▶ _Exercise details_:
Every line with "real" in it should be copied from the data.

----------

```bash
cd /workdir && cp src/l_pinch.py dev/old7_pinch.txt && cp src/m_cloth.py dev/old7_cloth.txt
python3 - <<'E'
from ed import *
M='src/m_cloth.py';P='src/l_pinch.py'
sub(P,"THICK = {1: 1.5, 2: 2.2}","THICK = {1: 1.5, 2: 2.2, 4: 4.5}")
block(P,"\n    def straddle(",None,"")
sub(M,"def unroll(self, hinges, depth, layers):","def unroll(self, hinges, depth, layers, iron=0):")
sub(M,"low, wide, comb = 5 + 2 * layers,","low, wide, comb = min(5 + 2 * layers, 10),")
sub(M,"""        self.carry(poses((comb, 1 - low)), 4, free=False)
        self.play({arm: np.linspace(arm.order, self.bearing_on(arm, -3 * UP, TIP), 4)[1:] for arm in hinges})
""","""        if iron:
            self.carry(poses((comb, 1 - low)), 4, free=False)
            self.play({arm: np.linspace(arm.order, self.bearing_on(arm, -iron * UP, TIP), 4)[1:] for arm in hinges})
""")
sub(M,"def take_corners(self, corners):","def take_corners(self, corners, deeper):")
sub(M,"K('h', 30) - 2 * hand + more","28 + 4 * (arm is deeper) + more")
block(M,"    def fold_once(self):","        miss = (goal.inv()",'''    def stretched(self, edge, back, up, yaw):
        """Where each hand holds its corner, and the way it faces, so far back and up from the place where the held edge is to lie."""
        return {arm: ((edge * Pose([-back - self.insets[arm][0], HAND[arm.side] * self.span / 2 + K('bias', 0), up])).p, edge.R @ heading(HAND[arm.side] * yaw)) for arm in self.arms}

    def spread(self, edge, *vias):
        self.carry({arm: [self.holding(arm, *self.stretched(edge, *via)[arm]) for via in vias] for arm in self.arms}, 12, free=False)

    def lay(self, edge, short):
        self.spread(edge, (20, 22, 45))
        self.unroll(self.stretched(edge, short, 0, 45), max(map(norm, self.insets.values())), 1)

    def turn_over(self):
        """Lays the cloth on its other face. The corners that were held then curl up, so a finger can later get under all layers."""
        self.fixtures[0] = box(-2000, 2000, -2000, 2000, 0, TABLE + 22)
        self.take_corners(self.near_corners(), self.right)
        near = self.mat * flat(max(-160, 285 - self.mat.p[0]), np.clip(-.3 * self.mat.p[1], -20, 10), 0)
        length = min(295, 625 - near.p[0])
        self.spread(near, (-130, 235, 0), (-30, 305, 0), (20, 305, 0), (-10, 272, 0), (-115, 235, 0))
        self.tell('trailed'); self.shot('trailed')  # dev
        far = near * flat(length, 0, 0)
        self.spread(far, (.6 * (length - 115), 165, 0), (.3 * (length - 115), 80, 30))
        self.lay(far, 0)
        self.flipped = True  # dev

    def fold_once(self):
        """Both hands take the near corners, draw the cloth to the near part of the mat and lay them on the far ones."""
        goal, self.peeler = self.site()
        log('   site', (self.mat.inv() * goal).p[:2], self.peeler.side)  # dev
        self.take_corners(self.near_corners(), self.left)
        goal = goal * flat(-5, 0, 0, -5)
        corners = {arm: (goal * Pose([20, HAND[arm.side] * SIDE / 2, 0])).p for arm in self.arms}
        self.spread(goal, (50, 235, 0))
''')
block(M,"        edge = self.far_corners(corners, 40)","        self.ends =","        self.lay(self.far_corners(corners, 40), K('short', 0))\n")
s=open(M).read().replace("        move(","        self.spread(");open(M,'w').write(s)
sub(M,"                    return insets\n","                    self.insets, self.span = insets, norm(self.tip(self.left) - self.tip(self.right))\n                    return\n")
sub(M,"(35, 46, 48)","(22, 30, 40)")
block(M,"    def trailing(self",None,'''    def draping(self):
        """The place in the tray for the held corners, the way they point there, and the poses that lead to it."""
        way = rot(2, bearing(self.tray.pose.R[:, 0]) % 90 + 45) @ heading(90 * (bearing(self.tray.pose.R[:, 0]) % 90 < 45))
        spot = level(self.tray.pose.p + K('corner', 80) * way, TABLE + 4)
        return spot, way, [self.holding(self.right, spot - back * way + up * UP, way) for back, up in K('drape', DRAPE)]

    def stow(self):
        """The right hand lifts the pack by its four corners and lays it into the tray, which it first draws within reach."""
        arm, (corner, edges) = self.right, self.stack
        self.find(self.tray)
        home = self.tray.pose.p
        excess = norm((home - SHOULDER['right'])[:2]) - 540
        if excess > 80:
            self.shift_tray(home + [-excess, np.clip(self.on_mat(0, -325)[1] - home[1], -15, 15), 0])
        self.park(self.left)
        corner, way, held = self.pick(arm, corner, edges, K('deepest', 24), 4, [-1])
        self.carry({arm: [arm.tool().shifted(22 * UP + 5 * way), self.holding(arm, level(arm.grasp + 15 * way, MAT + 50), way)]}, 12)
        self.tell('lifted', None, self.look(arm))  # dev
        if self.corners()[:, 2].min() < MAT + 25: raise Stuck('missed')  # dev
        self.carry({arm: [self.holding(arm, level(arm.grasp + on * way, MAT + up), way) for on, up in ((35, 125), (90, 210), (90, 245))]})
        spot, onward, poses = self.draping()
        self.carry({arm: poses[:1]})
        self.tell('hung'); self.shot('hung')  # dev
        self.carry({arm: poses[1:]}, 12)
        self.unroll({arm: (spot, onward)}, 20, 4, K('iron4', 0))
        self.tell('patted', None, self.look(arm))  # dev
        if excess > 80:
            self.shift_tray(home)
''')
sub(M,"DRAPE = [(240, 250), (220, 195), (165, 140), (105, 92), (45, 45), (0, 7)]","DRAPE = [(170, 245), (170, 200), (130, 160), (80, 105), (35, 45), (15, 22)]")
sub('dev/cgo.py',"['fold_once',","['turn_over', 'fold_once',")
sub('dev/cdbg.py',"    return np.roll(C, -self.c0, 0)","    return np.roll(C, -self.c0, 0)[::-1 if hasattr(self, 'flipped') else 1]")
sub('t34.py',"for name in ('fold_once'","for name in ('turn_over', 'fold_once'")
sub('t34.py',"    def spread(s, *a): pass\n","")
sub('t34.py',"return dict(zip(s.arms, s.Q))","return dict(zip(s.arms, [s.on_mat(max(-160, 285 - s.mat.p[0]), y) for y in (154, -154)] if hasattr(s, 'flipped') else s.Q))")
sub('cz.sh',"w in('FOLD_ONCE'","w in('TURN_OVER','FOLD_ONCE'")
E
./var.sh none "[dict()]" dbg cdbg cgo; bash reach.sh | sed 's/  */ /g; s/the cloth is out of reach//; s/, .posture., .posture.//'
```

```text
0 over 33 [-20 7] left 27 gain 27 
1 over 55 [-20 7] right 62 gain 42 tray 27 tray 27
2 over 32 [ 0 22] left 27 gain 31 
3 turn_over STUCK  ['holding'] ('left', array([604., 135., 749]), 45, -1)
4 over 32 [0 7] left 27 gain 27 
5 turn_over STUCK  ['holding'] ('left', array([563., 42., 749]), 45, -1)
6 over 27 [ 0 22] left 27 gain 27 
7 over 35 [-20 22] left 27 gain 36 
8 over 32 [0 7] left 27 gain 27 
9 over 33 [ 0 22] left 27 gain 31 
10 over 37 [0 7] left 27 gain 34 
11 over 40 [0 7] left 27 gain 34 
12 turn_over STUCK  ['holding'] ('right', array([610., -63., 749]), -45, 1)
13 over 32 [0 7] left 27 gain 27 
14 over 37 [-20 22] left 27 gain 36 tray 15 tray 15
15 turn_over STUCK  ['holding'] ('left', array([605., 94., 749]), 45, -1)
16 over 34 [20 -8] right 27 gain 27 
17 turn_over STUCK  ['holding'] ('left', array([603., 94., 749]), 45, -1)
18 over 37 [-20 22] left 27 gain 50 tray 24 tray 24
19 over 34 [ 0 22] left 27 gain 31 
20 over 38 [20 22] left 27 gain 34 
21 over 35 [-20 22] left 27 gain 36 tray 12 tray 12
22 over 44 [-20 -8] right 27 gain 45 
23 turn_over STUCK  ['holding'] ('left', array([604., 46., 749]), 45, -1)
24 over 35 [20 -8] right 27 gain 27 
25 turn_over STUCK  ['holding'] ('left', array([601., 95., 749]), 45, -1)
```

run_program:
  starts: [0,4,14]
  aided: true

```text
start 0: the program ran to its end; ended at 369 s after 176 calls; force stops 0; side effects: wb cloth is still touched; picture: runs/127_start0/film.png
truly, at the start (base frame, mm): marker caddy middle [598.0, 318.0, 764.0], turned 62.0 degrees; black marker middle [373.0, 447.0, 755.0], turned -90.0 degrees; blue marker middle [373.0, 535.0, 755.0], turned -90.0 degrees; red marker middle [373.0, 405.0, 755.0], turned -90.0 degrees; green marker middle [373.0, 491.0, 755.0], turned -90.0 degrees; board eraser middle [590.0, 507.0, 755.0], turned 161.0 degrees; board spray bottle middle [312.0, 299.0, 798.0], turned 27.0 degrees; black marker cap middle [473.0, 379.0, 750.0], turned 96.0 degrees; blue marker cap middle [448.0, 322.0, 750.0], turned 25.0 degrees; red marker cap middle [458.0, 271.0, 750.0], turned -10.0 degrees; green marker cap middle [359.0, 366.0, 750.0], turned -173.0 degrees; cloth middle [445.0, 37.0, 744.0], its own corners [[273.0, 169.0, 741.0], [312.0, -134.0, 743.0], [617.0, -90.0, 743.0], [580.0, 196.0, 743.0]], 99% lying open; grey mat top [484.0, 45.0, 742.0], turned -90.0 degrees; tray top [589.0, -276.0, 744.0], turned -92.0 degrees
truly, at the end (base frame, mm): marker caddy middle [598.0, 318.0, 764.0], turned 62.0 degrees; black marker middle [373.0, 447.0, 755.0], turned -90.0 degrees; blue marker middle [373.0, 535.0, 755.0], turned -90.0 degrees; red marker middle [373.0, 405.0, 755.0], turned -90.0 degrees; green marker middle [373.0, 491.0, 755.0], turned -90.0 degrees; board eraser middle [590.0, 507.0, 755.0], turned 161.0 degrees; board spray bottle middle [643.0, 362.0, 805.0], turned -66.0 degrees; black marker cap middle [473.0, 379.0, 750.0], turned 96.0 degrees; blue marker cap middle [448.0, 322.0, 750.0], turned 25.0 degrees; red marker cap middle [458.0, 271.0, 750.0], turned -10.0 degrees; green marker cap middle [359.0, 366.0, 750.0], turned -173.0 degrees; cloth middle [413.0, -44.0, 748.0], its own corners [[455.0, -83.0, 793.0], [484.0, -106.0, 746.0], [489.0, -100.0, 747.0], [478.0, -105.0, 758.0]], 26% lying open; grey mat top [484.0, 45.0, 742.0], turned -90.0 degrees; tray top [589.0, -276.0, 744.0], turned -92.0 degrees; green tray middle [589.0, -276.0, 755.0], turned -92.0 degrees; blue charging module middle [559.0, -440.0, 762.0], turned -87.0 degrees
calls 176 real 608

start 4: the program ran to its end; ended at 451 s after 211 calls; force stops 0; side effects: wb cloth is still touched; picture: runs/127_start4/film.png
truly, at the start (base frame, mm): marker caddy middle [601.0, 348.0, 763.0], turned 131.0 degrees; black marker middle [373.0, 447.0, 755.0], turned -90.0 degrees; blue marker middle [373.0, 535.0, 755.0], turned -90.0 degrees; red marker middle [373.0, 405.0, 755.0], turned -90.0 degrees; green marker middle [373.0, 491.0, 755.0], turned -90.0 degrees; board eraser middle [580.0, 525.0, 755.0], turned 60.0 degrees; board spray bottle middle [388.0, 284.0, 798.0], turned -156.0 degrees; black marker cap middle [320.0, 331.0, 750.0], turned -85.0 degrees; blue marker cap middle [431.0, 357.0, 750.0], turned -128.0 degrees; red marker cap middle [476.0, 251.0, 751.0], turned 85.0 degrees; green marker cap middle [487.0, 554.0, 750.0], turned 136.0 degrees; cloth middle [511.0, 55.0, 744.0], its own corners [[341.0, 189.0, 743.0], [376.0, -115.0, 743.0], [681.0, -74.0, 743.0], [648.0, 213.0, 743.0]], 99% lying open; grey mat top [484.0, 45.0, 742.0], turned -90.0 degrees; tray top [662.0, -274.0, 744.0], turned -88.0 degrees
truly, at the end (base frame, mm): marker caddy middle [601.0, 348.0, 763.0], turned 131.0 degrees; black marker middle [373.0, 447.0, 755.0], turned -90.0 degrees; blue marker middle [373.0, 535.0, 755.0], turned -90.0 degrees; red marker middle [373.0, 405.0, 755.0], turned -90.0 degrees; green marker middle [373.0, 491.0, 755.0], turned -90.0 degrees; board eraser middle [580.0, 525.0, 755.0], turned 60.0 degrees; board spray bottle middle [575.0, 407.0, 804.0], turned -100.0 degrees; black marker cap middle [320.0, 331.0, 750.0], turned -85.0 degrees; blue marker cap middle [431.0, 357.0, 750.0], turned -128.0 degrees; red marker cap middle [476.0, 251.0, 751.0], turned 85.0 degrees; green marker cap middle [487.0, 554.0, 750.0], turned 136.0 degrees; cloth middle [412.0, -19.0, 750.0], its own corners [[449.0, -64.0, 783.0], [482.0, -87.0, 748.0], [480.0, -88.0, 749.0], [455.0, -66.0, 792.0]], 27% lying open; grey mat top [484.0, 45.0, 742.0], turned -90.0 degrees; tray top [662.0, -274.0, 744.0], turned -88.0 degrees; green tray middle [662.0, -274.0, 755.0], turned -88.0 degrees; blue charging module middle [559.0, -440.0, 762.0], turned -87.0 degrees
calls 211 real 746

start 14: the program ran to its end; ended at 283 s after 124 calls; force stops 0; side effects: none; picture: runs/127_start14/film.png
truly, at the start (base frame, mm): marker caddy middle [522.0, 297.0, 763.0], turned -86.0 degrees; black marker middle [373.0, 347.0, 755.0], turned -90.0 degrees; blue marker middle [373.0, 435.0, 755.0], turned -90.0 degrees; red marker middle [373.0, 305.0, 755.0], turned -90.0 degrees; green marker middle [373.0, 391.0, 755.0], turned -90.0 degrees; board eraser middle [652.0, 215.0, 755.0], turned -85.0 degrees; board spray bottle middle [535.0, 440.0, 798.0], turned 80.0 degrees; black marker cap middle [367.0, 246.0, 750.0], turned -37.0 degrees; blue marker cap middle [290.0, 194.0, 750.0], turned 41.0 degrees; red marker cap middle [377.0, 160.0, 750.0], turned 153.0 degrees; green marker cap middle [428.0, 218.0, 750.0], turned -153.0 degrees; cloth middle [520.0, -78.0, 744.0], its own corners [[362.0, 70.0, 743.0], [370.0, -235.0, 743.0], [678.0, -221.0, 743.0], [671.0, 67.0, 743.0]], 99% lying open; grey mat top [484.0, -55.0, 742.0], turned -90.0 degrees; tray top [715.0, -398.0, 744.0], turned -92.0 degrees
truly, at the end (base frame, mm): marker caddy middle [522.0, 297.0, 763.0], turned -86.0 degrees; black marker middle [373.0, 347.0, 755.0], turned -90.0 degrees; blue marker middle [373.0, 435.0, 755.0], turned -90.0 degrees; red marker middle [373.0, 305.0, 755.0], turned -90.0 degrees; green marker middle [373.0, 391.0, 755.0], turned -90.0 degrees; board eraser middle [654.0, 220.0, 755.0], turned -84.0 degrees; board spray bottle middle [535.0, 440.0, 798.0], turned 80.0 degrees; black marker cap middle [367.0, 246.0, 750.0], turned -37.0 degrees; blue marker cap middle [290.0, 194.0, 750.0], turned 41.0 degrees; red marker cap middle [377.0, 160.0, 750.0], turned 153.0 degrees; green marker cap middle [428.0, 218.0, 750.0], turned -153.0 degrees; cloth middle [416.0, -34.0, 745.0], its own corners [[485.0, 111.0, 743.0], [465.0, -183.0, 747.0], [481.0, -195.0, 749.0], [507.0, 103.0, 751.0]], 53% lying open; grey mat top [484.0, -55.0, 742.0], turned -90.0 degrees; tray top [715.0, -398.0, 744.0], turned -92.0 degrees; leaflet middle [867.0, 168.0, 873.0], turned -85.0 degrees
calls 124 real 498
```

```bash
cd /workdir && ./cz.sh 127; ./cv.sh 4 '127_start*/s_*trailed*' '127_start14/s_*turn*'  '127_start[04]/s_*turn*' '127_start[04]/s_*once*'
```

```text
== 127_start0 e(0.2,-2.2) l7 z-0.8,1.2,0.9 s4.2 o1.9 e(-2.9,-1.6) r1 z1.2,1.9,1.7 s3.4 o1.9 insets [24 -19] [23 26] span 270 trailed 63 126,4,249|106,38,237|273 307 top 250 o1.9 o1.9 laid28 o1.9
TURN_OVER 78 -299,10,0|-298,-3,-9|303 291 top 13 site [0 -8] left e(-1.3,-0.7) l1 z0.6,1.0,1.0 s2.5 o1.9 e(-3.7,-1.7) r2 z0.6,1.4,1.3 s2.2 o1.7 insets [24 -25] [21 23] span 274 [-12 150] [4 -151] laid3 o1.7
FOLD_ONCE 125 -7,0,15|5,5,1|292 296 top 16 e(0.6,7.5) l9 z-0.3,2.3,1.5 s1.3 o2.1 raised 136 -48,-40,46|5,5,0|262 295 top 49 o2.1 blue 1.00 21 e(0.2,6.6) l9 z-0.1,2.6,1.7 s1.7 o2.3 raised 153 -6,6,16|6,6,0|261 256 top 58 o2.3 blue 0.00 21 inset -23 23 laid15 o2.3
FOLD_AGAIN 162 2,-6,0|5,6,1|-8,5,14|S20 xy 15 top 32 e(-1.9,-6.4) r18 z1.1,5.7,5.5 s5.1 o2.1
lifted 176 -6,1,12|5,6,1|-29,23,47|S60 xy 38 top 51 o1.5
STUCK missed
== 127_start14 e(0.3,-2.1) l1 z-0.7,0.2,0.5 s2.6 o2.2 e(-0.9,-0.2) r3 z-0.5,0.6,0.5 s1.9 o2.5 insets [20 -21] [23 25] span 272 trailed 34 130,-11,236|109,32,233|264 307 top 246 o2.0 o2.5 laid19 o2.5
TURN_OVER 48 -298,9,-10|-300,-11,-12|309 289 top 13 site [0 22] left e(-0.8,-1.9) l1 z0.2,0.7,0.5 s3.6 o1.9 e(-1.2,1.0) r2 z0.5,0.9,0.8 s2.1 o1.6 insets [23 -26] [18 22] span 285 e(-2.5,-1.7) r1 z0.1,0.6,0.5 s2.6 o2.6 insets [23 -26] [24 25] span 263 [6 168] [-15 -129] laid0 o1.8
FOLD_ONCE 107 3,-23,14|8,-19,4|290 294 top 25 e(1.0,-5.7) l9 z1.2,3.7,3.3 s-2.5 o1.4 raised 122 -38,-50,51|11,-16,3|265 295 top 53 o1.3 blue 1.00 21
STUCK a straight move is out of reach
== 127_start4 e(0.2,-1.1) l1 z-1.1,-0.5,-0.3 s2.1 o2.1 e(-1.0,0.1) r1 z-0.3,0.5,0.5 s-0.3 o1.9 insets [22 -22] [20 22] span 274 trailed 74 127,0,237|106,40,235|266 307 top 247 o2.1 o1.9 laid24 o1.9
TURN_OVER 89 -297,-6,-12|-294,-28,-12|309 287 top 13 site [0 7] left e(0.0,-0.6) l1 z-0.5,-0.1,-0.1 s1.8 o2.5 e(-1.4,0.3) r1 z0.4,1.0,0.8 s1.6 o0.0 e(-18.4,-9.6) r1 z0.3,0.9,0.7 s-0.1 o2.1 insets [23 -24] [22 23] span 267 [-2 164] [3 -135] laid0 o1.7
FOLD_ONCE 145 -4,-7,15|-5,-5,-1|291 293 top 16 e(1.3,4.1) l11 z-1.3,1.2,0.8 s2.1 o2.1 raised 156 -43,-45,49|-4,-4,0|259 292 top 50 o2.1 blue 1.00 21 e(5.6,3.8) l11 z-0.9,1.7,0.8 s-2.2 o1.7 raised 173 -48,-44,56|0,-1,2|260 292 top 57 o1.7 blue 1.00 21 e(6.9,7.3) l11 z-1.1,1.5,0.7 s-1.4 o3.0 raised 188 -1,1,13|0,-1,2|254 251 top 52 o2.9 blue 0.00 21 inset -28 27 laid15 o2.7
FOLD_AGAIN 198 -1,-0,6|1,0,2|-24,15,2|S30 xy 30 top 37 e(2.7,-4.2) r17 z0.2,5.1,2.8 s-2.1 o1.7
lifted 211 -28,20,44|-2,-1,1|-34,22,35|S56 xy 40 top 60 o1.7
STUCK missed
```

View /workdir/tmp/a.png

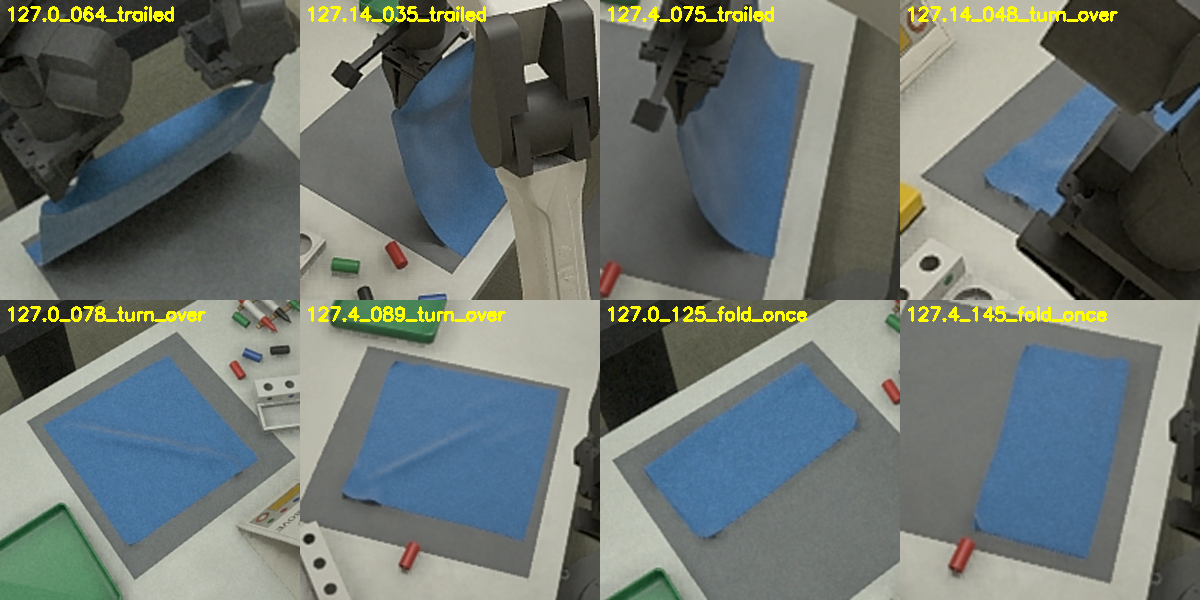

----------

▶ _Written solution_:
calls 176 real 608
calls 211 real 746
calls 124 real 498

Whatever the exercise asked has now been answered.